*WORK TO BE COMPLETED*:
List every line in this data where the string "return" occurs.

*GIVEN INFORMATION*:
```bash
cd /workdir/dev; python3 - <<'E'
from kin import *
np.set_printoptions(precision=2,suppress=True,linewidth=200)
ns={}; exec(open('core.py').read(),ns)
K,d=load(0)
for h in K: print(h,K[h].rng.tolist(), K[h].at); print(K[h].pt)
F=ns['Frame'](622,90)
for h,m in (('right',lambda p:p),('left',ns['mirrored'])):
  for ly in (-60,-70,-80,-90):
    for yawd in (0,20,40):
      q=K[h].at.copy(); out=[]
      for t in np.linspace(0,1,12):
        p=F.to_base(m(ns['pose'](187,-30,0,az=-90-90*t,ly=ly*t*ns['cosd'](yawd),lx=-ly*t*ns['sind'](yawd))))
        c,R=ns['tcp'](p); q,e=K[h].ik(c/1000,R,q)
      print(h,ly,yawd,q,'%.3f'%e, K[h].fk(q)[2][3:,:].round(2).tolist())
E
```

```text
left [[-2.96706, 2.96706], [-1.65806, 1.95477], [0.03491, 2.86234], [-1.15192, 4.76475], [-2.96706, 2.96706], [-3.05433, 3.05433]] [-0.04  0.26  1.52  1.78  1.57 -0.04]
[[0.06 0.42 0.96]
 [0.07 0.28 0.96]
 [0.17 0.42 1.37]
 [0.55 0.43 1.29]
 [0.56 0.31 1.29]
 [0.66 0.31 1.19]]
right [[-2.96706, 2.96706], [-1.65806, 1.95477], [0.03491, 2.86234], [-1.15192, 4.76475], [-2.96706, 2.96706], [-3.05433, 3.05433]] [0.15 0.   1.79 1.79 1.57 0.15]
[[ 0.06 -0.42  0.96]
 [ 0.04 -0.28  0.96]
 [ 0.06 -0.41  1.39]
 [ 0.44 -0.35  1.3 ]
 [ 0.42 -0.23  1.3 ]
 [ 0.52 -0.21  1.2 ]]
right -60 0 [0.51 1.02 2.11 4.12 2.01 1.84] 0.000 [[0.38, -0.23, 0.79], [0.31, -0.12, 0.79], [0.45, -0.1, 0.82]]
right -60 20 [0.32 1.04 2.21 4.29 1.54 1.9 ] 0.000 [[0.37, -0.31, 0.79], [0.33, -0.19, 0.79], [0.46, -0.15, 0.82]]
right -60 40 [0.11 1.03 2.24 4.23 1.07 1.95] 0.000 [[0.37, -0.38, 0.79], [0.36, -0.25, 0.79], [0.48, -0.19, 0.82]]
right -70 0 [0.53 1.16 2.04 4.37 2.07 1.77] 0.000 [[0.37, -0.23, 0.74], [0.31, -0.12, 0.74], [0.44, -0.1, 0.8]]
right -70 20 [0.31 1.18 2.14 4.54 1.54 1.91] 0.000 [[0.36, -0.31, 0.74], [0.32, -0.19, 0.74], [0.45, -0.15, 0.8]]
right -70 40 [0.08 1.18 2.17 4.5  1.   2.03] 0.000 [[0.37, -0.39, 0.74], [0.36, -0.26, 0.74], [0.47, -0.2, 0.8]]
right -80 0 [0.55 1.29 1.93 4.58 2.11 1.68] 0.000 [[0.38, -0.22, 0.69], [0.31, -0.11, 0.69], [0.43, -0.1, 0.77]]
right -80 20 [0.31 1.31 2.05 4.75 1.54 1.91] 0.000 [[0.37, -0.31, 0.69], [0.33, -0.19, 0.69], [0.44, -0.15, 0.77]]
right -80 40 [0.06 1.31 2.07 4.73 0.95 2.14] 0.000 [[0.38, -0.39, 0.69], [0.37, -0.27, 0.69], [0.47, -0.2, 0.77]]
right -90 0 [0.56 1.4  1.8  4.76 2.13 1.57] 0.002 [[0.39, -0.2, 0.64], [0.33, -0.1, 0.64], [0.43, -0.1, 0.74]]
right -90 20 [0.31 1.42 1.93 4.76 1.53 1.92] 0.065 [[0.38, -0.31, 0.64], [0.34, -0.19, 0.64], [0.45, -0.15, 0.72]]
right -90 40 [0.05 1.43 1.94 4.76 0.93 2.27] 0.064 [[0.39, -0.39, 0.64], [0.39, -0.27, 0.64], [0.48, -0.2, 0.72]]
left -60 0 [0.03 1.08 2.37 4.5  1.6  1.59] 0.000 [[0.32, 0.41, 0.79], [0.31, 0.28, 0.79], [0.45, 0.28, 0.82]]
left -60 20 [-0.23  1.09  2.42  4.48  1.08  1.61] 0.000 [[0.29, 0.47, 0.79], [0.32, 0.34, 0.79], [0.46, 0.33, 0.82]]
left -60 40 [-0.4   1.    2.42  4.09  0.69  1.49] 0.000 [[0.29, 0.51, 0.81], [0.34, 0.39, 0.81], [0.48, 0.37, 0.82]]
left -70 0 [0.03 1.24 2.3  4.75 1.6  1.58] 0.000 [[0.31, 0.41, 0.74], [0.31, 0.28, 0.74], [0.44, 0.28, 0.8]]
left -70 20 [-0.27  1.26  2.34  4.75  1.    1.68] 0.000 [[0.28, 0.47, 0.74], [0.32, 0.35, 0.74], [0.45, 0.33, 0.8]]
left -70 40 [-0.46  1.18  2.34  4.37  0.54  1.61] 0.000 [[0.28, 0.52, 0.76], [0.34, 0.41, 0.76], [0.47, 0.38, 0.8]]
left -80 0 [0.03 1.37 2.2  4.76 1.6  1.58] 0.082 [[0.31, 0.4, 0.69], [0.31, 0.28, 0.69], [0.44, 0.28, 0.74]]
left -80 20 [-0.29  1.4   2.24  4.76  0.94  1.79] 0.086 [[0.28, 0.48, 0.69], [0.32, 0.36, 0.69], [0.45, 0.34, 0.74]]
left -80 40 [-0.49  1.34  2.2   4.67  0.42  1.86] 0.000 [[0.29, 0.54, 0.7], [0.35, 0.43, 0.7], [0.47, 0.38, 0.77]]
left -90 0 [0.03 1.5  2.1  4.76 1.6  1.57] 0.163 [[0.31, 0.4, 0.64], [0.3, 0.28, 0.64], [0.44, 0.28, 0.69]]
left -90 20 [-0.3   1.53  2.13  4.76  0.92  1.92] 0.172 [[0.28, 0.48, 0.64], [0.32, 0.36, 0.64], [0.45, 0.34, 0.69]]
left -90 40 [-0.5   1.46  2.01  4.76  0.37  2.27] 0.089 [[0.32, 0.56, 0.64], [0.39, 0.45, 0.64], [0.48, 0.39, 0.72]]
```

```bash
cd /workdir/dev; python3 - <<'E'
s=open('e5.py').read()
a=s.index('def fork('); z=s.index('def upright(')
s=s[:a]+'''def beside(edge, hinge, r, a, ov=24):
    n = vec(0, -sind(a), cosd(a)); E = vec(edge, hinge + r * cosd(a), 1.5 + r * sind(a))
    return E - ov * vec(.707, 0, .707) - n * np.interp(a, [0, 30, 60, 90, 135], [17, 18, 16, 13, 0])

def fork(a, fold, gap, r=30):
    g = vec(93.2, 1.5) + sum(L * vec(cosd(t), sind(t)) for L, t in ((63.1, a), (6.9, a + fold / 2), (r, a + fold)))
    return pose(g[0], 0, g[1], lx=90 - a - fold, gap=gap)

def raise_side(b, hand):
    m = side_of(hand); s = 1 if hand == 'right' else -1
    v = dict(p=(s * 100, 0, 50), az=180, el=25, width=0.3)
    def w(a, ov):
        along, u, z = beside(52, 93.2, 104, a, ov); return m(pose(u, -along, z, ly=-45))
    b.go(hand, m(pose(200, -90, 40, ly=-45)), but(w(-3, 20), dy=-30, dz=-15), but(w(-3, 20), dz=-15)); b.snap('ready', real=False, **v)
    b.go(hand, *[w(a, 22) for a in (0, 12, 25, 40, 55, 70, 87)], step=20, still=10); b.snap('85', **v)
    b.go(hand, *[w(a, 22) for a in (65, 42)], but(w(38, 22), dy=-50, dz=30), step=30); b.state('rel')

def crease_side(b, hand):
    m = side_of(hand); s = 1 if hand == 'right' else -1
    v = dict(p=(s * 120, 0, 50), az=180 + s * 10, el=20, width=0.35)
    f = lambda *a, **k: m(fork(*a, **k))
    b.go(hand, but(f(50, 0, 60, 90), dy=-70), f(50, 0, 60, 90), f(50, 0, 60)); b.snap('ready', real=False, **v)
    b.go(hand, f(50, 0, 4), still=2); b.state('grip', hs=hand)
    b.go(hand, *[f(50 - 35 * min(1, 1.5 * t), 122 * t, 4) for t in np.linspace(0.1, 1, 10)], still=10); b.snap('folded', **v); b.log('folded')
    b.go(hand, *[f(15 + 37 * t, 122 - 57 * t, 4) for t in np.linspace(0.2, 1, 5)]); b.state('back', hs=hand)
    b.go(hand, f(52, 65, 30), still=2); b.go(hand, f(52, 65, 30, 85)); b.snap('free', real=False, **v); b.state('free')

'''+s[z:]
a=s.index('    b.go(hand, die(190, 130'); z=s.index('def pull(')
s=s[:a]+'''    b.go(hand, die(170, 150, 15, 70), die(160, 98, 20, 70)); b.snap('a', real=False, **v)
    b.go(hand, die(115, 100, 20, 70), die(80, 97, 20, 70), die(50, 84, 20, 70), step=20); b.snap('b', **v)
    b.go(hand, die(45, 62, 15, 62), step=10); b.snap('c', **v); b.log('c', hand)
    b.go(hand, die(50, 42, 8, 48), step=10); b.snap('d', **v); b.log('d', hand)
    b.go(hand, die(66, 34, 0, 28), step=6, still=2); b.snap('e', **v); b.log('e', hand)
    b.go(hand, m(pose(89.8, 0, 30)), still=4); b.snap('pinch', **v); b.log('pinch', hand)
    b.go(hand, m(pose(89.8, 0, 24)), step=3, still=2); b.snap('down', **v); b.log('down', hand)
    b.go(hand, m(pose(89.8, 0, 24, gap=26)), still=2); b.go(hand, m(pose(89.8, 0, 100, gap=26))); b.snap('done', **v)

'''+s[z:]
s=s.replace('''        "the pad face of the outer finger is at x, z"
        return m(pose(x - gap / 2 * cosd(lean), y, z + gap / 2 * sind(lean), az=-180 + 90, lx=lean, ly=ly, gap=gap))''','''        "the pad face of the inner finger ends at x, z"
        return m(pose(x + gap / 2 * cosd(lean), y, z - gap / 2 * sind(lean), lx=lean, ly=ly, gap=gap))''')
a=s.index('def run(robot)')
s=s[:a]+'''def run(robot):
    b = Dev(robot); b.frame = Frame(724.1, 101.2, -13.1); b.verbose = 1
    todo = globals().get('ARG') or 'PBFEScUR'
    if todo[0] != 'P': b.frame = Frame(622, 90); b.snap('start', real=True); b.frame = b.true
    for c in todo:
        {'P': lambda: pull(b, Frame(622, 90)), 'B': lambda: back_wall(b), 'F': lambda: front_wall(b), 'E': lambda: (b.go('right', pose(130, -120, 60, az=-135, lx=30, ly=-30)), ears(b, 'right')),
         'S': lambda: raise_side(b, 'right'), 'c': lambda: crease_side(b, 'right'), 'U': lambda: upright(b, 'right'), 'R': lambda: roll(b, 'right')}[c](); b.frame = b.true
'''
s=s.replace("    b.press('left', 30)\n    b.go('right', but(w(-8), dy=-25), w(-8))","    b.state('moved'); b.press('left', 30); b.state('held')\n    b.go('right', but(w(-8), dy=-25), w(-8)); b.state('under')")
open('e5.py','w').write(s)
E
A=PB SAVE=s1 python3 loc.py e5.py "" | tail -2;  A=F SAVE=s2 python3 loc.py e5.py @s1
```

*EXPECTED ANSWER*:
    return E - ov * vec(.707, 0, .707) - n * np.interp(a, [0, 30, 60, 90, 135], [17, 18, 16, 13, 0])
    return pose(g[0], 0, g[1], lx=90 - a - fold, gap=gap)
        along, u, z = beside(52, 93.2, 104, a, ov); return m(pose(u, -along, z, ly=-45))
        return m(pose(x - gap / 2 * cosd(lean), y, z + gap / 2 * sind(lean), az=-180 + 90, lx=lean, ly=ly, gap=gap))''','''        "the pad face of the inner finger ends at x, z"
        return m(pose(x + gap / 2 * cosd(lean), y, z - gap / 2 * sind(lean), lx=lean, ly=ly, gap=gap))''')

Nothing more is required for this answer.